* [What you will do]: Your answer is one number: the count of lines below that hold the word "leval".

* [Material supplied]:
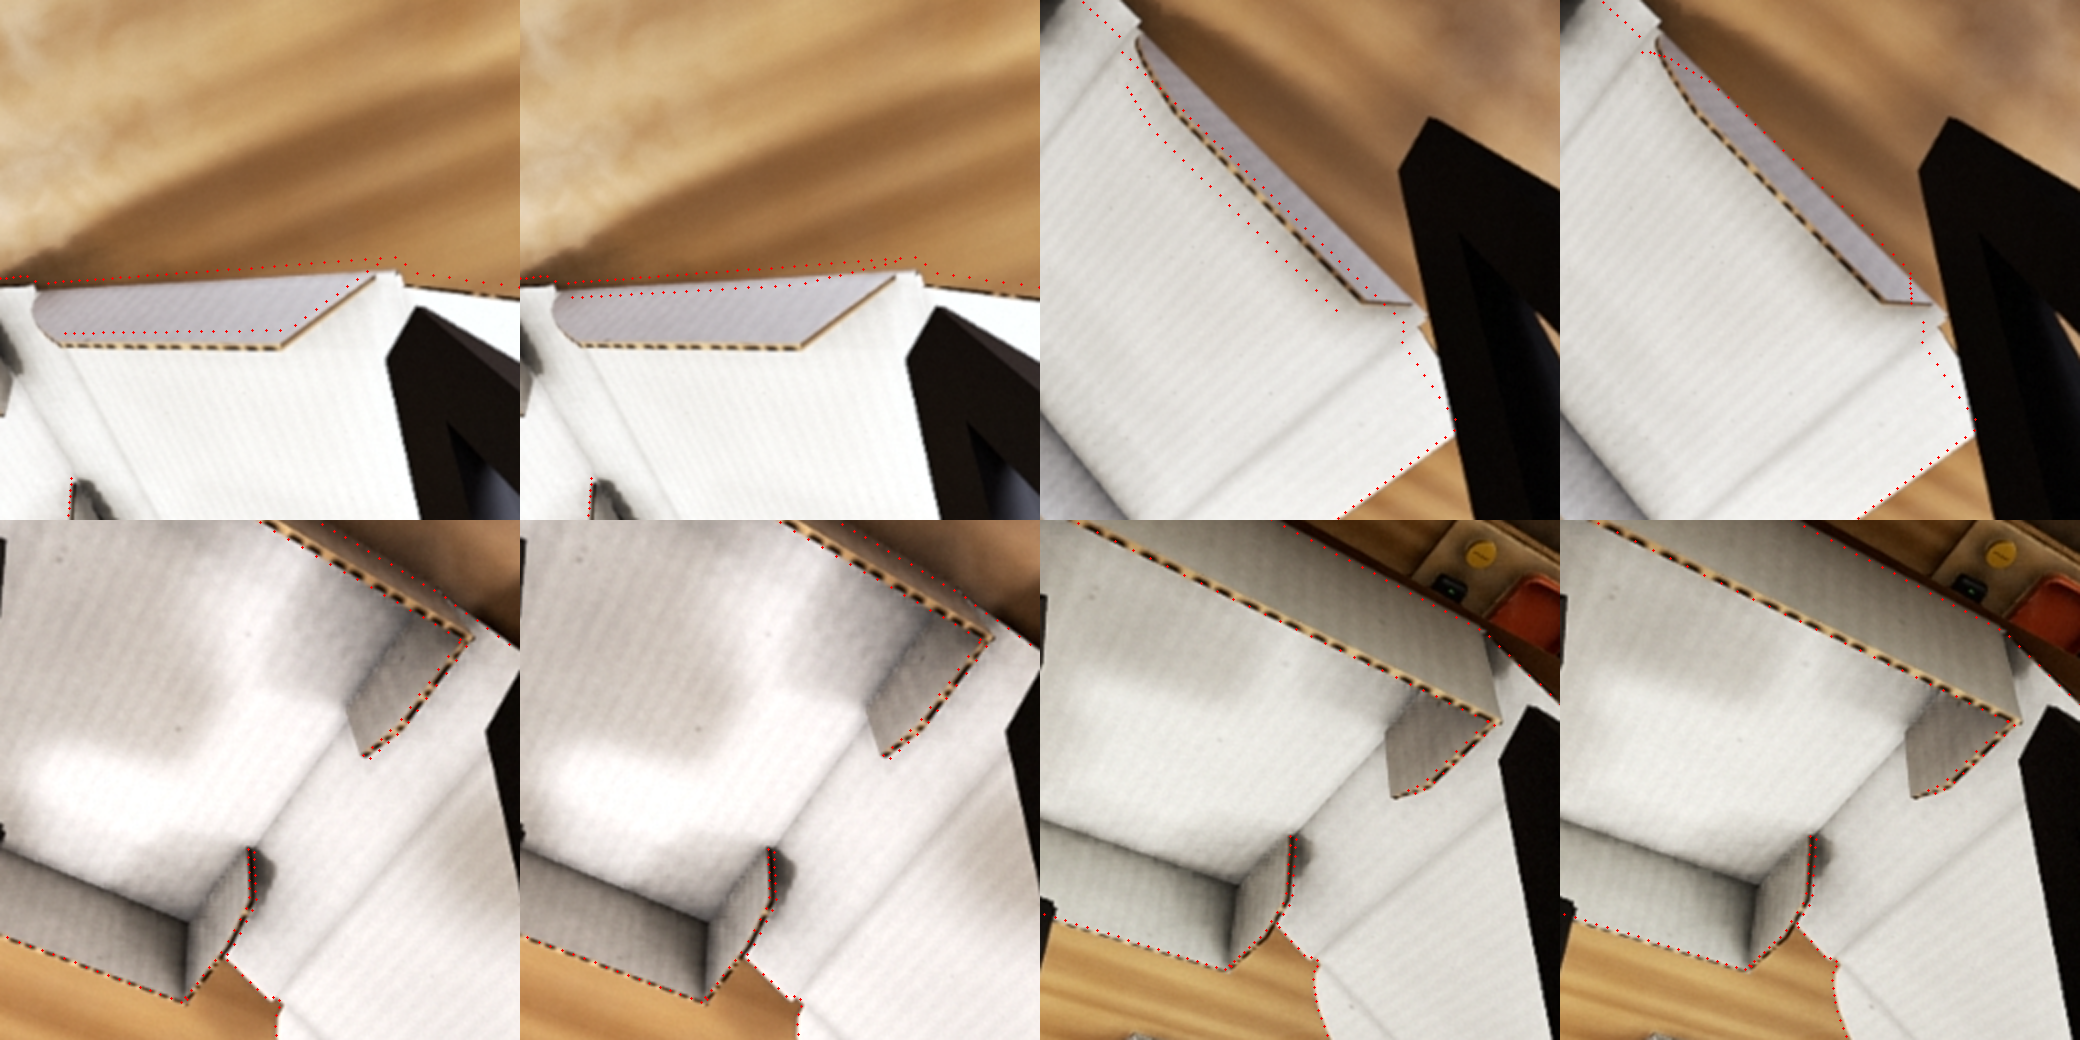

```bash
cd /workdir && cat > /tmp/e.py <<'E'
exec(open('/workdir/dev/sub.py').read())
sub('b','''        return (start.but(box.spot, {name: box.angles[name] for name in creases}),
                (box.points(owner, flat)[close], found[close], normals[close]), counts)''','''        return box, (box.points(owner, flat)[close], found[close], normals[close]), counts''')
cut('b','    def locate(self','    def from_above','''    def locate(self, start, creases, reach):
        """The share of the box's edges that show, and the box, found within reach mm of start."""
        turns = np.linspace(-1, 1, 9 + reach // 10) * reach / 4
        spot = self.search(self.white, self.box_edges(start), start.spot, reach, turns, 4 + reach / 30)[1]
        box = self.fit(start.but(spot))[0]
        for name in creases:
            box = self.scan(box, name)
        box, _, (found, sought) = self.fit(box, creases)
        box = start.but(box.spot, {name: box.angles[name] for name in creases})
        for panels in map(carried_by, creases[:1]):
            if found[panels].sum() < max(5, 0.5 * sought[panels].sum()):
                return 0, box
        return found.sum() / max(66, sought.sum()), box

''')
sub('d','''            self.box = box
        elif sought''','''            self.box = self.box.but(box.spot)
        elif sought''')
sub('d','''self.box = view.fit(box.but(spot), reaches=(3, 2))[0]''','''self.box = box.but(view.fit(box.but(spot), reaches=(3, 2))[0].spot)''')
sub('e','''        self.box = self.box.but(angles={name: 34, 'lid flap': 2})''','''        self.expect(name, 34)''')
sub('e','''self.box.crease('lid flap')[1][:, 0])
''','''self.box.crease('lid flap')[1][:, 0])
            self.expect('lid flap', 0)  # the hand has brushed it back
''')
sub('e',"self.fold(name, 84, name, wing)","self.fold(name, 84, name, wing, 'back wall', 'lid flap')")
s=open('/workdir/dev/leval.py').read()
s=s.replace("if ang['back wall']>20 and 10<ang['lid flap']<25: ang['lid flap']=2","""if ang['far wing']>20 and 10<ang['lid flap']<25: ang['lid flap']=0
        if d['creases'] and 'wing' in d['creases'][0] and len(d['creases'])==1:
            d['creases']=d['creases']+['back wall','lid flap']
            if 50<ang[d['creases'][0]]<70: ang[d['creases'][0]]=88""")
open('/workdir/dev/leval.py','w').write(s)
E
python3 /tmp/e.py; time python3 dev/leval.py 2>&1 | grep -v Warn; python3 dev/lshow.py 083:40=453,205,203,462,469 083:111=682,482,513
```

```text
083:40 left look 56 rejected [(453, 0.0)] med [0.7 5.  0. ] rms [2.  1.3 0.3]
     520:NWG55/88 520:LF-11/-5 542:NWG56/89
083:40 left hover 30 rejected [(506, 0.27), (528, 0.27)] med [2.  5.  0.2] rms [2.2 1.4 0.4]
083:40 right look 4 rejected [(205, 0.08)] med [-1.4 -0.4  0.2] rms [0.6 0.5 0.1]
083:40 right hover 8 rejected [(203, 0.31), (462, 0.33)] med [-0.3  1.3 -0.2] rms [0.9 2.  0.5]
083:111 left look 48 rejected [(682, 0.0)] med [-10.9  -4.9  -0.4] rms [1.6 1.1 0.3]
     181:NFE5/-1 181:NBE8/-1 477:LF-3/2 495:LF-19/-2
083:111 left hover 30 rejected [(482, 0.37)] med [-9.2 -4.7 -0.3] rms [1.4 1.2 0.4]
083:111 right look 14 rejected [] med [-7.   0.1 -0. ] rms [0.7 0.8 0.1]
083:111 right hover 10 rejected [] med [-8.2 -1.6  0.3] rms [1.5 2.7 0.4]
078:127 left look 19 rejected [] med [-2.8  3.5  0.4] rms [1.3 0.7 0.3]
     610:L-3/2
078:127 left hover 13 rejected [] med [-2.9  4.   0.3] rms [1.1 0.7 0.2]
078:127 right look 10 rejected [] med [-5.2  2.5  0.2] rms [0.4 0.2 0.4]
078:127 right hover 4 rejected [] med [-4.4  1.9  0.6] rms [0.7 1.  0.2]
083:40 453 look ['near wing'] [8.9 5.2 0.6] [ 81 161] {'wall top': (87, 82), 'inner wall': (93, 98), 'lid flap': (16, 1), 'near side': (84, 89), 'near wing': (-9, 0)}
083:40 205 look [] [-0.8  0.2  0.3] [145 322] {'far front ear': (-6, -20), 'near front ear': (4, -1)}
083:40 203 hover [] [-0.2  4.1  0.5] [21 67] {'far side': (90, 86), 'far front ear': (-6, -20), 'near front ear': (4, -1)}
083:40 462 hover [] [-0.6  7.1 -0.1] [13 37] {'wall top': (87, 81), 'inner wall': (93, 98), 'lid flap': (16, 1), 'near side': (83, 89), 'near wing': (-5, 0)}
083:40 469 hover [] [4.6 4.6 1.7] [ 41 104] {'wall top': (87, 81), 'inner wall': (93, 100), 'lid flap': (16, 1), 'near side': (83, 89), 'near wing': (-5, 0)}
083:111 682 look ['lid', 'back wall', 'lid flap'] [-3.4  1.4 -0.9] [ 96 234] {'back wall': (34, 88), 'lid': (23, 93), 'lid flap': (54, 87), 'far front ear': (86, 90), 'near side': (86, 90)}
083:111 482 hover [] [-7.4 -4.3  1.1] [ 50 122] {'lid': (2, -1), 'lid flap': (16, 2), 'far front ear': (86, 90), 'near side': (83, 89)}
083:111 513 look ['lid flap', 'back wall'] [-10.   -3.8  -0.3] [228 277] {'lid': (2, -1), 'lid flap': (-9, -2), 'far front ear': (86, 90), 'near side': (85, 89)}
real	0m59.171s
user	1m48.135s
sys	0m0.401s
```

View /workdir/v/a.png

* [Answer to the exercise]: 3